FIG. 8A is a side cross-sectional view showing the polishing plate of a second modified example. FIG. 8B is a side cross-sectional view showing the polishing plate of a third modified example.
MODES FOR CARRYING OUT THE INVENTION Hereafter, preferred embodiments of the present invention will be explained in detail with reference to the attached drawings. The dimensions, materials and other specific values shown in the embodiments merely show examples for facilitating the understanding of the invention. Unless particularly mentioned, these values do not limit the present invention. Note that the same reference numeral is assigned to the element having the same function and configuration in the specification and the drawings. Thus, a repeated explanation is omitted. In addition, the drawing of the element not directly related to the present invention is omitted.
Outline of End Face Polishing Device for Optical Fiber Ferrule As shown in FIG. 1, an end face polishing device 1 for an optical fiber ferrule (hereafter, also referred to as an end face polishing device) concerning an embodiment of the present invention includes a holding unit (holding means) 4 configured to hold and release a polishing holder 3 to which optical fiber ferrules can be detachably attached. The polishing holder 3 held on the holding unit 4 is provided with optical fiber ferrule fixing jigs 2a for fixing and releasing the optical fiber ferrules. As shown in FIG. 2, the end face polishing device 1 includes a turntable 5 arranged below the polishing holder 3 held by the holding unit 4. A polishing plate 6 can be replaceably installed on the upper surface of the turntable 5.

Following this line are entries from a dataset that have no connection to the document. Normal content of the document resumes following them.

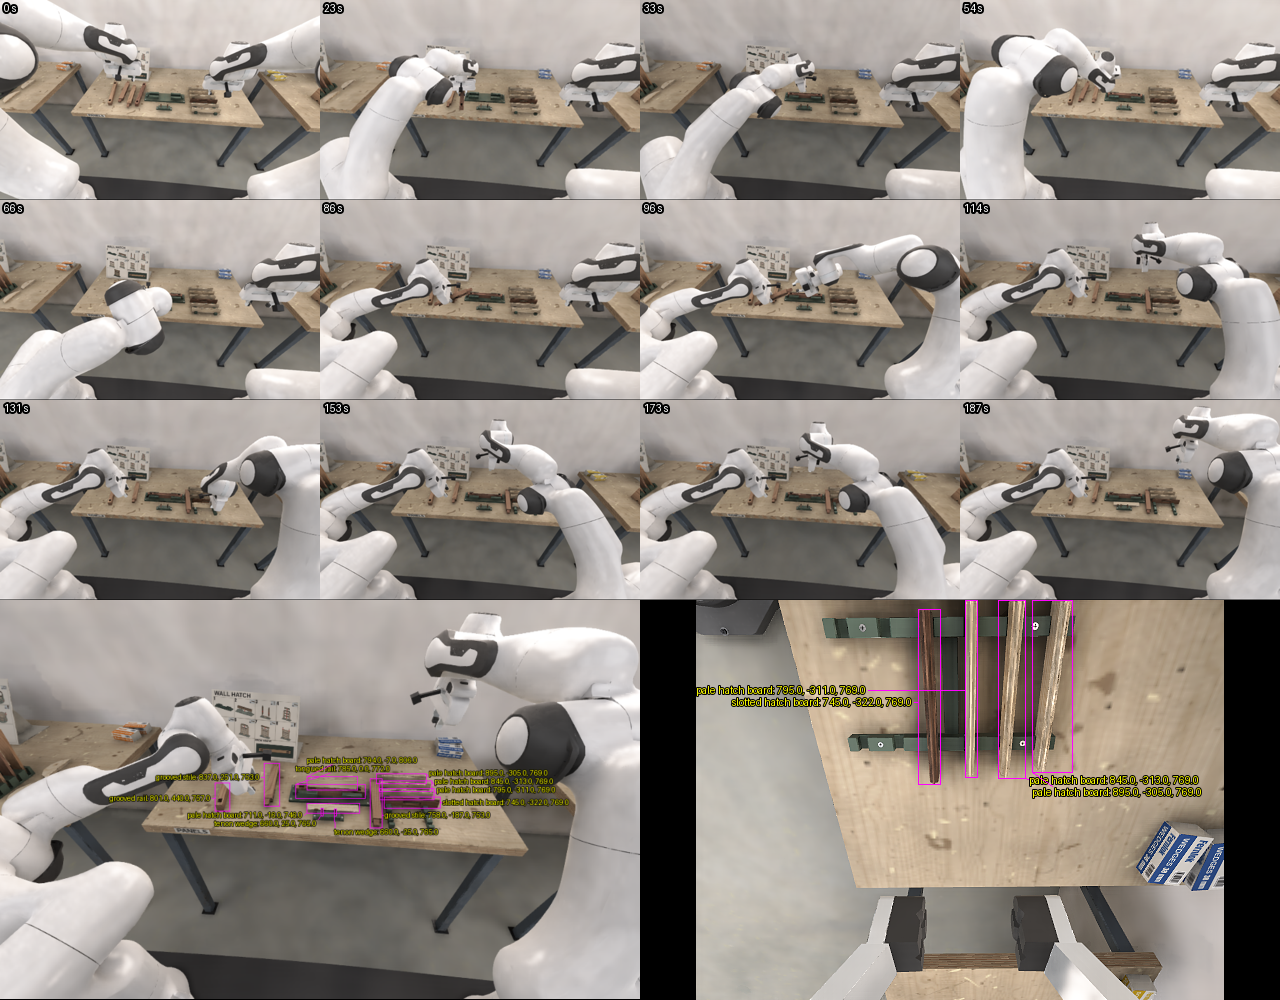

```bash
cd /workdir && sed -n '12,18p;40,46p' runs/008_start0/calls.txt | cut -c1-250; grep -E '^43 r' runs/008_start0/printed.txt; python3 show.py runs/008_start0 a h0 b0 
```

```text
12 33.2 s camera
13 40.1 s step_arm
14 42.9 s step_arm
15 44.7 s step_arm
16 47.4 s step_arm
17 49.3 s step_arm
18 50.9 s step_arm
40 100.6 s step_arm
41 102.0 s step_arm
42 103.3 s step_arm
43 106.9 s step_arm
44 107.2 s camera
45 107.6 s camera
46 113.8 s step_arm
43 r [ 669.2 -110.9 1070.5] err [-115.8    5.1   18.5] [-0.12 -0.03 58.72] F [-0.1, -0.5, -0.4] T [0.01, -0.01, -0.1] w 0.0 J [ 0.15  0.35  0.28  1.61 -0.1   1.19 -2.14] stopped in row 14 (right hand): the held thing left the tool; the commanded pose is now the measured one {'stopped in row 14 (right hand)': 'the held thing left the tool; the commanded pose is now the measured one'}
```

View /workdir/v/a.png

As shown in FIG. 3, the end face polishing device 1 includes a rotation unit 7 arranged below the turntable 5 for rotating and revolving the turntable 5. When the rotation unit 5 is rotated and revolved by the rotation unit 7, the polishing plate 6 installed on the turntable 5 polishes an end face of optical fiber ferrules 2 attached to the polishing holder 3. As shown in FIG. 4, the end face polishing device 1 includes a controller 8 for operating the rotation unit 7 to at least move the turntable 5 to a predetermined revolution position after the polishing using the rotation unit 7 is finished.
Furthermore, as shown in FIG. 3, FIG. 5A and FIG. 5B, the end face polishing device 1 includes a moving unit 9 for relatively moving the turntable 5 with respect to the polishing holder 3 held by the holding unit 4 so that the turntable 5 approaches to and separates from the polishing holder 3. The moving unit 9 is configured to elevate and lower the turntable 5 so that the polishing plate 6 installed on the turntable 5 is contacted with or separated from the end face (lower surface) of the optical fiber ferrules 2 fixed to the polishing holder 3 by the fixing jigs 2a. As shown in FIG. 5B, the controller 8 operates the rotation unit 7 in a state that the polishing plate 6 is contacted with the end face of the optical fiber ferrule 2. Consequently, the end face of the optical fiber ferrules 2 is polished. After the polishing is finished by the polishing plate 6, the turntable 5 is lowered by the moving unit 9 shown in FIG. 3. As a result, as shown in FIG. 5A, the polishing plate 6 is separated from the end face of the optical fiber ferrules 2. In that state, the controller 8 operates the rotation unit 7 to move the turntable 5 to the predetermined revolution position.
Hereafter, each component of the end face polishing device 1 will be explained.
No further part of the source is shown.